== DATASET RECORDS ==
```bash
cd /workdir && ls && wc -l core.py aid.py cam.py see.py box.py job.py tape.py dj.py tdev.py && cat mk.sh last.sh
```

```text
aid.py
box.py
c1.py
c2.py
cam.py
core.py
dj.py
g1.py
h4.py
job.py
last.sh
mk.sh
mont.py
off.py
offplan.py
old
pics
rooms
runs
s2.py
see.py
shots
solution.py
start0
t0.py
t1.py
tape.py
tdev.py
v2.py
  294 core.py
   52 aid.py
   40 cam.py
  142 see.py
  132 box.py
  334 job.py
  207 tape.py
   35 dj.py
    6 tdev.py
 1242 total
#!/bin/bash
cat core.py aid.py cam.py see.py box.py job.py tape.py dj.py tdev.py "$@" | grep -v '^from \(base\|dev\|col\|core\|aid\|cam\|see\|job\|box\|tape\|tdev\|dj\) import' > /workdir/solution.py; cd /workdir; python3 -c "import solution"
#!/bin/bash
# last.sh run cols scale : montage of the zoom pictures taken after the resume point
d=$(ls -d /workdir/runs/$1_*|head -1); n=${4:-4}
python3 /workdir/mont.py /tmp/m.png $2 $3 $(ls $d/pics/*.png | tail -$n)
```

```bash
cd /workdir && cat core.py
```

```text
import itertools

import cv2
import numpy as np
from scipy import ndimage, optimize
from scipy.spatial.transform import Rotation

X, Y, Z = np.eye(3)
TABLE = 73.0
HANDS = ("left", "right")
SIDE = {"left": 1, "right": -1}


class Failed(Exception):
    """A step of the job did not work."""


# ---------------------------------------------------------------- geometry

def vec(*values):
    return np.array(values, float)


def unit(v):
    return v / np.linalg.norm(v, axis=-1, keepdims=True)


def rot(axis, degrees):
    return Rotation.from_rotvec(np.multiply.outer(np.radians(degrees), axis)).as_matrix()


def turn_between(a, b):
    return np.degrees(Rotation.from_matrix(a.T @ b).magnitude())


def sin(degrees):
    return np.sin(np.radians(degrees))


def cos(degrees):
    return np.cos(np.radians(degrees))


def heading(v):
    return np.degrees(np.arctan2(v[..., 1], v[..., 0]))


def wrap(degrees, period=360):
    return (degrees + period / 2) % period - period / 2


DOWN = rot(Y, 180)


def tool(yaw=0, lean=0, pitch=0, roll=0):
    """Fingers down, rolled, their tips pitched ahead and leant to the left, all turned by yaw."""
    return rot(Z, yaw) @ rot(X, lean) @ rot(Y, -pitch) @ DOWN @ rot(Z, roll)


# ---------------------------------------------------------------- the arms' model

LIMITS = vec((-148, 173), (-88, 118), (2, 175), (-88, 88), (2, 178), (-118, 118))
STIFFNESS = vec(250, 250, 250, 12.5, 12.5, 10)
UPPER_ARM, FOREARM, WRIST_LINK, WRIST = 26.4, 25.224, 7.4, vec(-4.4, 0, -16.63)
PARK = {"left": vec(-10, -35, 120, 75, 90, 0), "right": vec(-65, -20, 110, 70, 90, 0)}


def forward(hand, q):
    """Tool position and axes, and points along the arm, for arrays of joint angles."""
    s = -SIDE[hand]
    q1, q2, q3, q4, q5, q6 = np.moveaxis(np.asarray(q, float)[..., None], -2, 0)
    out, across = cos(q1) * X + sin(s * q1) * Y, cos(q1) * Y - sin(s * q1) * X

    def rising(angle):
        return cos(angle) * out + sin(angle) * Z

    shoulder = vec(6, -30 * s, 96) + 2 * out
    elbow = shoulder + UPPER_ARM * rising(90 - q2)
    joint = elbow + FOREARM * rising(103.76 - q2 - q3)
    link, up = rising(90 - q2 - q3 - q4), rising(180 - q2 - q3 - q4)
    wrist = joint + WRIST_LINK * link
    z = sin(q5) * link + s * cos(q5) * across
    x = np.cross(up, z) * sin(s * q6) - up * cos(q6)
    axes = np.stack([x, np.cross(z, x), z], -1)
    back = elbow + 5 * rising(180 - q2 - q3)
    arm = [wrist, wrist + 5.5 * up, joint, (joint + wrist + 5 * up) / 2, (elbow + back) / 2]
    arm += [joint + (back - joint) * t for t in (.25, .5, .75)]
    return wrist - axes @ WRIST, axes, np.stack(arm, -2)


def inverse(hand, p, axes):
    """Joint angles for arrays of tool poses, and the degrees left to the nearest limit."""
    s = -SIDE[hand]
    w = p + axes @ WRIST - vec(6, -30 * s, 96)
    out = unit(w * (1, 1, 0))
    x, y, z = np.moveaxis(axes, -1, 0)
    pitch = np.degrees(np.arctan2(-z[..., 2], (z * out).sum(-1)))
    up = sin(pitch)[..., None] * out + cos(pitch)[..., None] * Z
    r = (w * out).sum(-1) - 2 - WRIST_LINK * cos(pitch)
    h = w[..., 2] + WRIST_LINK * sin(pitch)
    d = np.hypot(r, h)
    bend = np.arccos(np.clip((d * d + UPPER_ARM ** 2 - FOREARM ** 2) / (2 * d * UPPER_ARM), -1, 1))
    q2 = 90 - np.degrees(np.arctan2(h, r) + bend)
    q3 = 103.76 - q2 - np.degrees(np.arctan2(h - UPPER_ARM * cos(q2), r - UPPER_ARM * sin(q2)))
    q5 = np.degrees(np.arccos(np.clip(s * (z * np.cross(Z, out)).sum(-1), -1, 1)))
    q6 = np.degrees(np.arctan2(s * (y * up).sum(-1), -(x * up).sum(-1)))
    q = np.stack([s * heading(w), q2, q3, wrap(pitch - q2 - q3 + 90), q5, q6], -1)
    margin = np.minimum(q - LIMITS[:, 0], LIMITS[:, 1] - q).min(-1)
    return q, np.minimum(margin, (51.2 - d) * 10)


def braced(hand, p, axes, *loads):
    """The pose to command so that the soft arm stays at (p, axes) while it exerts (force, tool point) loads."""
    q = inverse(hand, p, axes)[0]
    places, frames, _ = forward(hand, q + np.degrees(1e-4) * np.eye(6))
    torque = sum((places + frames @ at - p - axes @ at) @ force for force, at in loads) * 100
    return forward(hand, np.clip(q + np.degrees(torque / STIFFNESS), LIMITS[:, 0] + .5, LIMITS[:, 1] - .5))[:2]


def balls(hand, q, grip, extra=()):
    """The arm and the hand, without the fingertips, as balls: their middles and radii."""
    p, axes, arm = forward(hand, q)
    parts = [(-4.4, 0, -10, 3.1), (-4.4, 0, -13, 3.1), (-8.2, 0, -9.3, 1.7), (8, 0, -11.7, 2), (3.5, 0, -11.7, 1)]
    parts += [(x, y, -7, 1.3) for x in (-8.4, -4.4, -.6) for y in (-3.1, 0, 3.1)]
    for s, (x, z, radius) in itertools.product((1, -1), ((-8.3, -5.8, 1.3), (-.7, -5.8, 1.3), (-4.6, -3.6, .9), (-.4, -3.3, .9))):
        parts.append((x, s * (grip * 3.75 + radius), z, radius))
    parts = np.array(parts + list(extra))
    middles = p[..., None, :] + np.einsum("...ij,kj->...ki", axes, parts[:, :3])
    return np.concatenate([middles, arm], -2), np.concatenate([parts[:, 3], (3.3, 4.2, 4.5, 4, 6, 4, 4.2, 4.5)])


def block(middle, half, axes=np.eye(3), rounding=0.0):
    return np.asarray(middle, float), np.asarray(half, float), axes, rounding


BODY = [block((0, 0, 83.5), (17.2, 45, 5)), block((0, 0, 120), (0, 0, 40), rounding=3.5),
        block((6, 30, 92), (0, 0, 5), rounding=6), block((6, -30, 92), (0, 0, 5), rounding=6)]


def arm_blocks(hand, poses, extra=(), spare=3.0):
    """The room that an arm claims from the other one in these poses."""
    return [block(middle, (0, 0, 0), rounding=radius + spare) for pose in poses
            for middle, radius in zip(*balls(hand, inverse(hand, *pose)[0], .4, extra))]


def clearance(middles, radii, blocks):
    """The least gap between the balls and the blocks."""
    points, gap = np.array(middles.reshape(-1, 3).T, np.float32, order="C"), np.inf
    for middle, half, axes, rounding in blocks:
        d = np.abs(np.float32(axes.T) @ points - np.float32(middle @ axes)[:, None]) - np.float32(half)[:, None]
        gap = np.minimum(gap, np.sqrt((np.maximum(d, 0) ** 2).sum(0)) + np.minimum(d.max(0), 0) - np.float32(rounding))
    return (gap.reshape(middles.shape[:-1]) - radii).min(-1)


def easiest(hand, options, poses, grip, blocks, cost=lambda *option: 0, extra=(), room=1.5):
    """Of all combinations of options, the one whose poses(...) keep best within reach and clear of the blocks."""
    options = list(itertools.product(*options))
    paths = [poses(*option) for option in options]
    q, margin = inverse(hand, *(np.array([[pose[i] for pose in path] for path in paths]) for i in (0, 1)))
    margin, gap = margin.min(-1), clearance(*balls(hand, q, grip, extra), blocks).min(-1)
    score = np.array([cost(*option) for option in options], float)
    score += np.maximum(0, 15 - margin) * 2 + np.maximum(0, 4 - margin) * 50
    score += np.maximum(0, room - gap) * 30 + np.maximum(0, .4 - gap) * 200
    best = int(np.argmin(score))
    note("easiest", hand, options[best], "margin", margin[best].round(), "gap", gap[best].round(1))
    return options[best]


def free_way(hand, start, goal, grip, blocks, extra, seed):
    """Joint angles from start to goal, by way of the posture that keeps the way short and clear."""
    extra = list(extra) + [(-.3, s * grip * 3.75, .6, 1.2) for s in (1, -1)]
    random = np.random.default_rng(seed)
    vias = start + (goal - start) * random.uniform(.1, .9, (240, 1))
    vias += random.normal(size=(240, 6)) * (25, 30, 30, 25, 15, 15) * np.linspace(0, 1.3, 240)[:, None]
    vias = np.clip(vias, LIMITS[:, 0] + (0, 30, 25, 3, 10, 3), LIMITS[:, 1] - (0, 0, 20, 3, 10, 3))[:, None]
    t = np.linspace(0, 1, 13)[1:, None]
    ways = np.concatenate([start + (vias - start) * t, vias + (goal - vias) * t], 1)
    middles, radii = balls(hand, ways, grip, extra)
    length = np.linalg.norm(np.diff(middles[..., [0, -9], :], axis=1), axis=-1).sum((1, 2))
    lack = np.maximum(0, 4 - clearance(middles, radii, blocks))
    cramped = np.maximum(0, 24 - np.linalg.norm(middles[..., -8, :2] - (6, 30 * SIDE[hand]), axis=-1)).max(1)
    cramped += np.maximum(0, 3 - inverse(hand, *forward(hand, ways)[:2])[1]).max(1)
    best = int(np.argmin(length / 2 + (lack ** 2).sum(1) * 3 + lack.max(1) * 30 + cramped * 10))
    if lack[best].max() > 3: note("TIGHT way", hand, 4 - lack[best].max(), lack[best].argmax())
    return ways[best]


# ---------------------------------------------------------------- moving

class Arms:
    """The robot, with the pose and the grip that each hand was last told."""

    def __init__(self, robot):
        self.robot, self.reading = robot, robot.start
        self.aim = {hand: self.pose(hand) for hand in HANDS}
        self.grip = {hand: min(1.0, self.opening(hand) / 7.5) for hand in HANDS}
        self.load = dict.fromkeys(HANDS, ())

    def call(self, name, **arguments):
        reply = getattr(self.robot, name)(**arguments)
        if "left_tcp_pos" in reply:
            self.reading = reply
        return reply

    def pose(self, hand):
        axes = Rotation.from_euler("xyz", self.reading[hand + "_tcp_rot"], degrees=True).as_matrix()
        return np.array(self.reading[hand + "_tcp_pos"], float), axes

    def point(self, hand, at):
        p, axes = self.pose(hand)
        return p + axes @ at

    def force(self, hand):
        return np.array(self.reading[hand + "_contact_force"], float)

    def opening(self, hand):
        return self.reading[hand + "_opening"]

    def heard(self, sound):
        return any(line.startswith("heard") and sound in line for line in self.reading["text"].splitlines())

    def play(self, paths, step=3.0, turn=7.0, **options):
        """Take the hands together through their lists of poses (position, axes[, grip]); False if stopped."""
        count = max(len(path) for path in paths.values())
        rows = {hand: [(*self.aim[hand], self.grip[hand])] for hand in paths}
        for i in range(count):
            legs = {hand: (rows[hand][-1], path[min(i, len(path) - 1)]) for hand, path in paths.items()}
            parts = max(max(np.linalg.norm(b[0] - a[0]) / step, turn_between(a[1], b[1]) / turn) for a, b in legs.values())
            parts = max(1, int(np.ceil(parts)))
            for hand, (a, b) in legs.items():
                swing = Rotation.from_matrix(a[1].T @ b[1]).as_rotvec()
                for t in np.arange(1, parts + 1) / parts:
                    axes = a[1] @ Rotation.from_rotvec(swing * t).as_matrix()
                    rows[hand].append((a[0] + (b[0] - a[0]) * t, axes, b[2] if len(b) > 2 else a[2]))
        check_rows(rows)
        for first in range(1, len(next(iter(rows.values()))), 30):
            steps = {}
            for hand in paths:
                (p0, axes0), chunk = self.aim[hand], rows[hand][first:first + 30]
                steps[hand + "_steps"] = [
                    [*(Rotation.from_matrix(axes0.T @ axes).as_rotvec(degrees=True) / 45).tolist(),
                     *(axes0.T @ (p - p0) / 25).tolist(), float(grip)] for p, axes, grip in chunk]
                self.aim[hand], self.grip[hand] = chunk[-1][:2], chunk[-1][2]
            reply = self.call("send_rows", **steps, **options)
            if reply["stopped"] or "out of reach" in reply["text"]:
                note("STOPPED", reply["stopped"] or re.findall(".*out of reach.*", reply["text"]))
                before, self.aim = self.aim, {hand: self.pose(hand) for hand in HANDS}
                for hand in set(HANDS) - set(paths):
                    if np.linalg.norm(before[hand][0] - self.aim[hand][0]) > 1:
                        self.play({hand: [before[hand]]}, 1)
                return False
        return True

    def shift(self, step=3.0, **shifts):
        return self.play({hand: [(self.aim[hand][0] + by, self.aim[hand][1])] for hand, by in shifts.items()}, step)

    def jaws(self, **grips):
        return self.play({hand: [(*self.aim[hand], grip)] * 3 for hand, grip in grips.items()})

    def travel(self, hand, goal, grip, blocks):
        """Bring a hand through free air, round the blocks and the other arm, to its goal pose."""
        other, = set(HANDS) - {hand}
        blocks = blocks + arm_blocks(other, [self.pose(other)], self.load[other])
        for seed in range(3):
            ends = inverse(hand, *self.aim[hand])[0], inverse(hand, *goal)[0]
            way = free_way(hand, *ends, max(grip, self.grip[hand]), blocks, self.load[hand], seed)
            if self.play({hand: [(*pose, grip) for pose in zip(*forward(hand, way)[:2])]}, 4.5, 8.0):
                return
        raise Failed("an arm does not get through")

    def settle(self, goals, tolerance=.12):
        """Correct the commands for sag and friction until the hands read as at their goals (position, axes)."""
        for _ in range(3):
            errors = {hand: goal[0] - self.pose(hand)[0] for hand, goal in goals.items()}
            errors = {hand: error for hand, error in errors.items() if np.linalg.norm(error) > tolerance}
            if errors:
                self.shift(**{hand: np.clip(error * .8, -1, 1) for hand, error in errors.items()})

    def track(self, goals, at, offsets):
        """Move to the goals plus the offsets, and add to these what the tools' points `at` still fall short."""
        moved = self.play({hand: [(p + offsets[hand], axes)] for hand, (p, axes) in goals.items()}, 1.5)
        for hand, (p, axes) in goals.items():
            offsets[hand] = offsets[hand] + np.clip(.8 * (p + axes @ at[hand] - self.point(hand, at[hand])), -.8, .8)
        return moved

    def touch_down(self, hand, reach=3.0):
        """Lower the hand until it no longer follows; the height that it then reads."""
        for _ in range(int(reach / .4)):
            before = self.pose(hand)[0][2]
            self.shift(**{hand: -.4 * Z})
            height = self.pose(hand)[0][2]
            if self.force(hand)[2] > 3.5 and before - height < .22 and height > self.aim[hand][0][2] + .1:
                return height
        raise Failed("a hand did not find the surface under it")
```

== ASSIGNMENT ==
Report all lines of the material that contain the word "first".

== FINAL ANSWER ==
        for first in range(1, len(next(iter(rows.values()))), 30):
                (p0, axes0), chunk = self.aim[hand], rows[hand][first:first + 30]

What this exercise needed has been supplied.